A permutation with some identical objects is an basic permutation where k groups of nk object are interchangeable. This means that the same sequence can be generated by selecting any one of the nk objects. A permutation where all of the objects are identical is called a combination. The following example explains how such a permutation is calculated.
Assume that we have 3 red marbles, 2 green marbles and a blue marble. How many sequences of n marbles are possible?
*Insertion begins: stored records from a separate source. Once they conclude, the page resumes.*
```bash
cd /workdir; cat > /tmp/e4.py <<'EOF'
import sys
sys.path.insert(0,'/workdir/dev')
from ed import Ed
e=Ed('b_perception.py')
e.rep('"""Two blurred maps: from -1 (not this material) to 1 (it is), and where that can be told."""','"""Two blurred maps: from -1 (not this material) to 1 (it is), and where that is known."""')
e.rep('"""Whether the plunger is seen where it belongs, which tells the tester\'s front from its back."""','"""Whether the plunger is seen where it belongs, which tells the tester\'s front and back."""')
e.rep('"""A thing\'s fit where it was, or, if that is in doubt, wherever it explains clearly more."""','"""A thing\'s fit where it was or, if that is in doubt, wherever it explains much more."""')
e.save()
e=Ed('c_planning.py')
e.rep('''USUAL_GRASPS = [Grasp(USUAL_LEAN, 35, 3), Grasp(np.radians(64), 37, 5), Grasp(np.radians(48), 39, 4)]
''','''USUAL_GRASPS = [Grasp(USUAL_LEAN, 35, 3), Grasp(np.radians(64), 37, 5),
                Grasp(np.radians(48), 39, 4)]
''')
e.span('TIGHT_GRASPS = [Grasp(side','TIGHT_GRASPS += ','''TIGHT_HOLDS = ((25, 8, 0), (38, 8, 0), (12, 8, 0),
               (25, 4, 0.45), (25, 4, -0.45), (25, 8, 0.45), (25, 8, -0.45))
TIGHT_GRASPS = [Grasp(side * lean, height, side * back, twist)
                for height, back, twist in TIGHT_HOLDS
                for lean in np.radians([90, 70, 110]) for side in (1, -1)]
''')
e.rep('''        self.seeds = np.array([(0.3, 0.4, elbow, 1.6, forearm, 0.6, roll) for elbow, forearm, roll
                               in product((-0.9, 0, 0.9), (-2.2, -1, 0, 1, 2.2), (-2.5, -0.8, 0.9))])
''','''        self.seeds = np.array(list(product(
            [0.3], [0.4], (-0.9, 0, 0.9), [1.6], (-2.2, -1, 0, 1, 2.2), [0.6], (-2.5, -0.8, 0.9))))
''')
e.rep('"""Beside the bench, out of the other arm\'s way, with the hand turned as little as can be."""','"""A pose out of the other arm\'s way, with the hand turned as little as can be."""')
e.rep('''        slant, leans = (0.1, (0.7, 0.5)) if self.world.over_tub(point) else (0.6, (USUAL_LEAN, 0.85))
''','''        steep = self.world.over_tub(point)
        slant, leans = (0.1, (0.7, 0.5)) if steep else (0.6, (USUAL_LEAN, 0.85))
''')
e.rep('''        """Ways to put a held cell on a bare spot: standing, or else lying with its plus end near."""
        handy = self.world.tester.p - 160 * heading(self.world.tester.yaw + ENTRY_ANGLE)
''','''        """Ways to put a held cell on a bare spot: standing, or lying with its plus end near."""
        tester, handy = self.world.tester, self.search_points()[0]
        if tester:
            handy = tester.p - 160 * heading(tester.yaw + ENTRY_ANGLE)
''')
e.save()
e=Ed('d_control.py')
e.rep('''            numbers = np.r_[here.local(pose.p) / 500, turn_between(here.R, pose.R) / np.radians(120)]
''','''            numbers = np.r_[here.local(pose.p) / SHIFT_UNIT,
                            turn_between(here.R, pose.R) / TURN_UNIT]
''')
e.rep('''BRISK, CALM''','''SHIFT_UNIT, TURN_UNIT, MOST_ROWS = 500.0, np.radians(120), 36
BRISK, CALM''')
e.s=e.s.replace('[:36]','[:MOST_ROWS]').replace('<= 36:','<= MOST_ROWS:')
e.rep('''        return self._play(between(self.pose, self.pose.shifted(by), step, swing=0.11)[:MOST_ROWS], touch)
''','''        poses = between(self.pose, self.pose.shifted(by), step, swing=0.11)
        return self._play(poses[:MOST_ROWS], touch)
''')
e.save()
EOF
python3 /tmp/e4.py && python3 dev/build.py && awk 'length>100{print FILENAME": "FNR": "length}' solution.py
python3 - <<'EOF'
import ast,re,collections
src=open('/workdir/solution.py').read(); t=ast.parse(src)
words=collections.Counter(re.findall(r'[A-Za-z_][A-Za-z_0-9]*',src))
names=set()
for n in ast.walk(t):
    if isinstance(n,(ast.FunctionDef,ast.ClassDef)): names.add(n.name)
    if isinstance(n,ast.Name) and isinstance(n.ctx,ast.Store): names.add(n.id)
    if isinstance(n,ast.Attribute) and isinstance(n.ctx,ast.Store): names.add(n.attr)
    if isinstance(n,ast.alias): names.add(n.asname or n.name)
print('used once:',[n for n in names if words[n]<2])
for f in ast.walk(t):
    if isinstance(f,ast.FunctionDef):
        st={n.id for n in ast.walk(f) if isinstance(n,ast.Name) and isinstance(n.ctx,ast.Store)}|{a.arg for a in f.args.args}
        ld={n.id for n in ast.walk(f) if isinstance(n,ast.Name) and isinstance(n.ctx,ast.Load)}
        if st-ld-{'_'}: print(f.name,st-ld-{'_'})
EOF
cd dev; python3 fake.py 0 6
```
Since every permutation must contain all of the marbles, we will use one of the permutations to find all equivalent permutations that have the identical objects interchanged. Then we will remove the duplicated and we will be left with all of the possible permutations. Since there are 3 red marbles, there are 3! or 6 ways to arrange the red marbles. There are also 2 ways of arranging the green marbles. The table below lists all possible ways that the same permutation can be generated:
| R1 | R2 | R3 | G1 | G2 | B |
| R1 | R2 | R3 | G2 | G1 | B |
| R1 | R3 | R2 | G1 | G2 | B |
| R1 | R3 | R2 | G2 | G1 | B |
| R2 | R1 | R3 | G1 | G2 | B |
| R2 | R1 | R3 | G2 | G1 | B |
| R2 | R3 | R1 | G1 | G2 | B |
| R2 | R3 | R1 | G2 | G1 | B |
| R3 | R1 | R2 | G1 | G2 | B |
| R3 | R1 | R2 | G2 | G1 | B |
| R3 | R2 | R1 | G1 | G2 | B |
| R3 | R2 | R1 | G2 | G1 | B |
In order to remove all of the duplicate permutations, we simply have to divide the total number of permutations by the number of identical permutations. The number of identical permutations can be found by multiplying the number of permutations for each of the k groups together. In this example that is 3! x 2! or 12. Then we divide the total number of permutations, which is 6!, by this number. The final answer is 6!/(3! x 2!) or 60. The generalization of this idea for n objects and k groups is:
Basic permutation with some identical objects = n!/(n1! x n2! ... nk!)
How many ways can you stack 3 different sets of plates? The first set has 4 plates, the second set has 9 plates and the third set has 5 plates.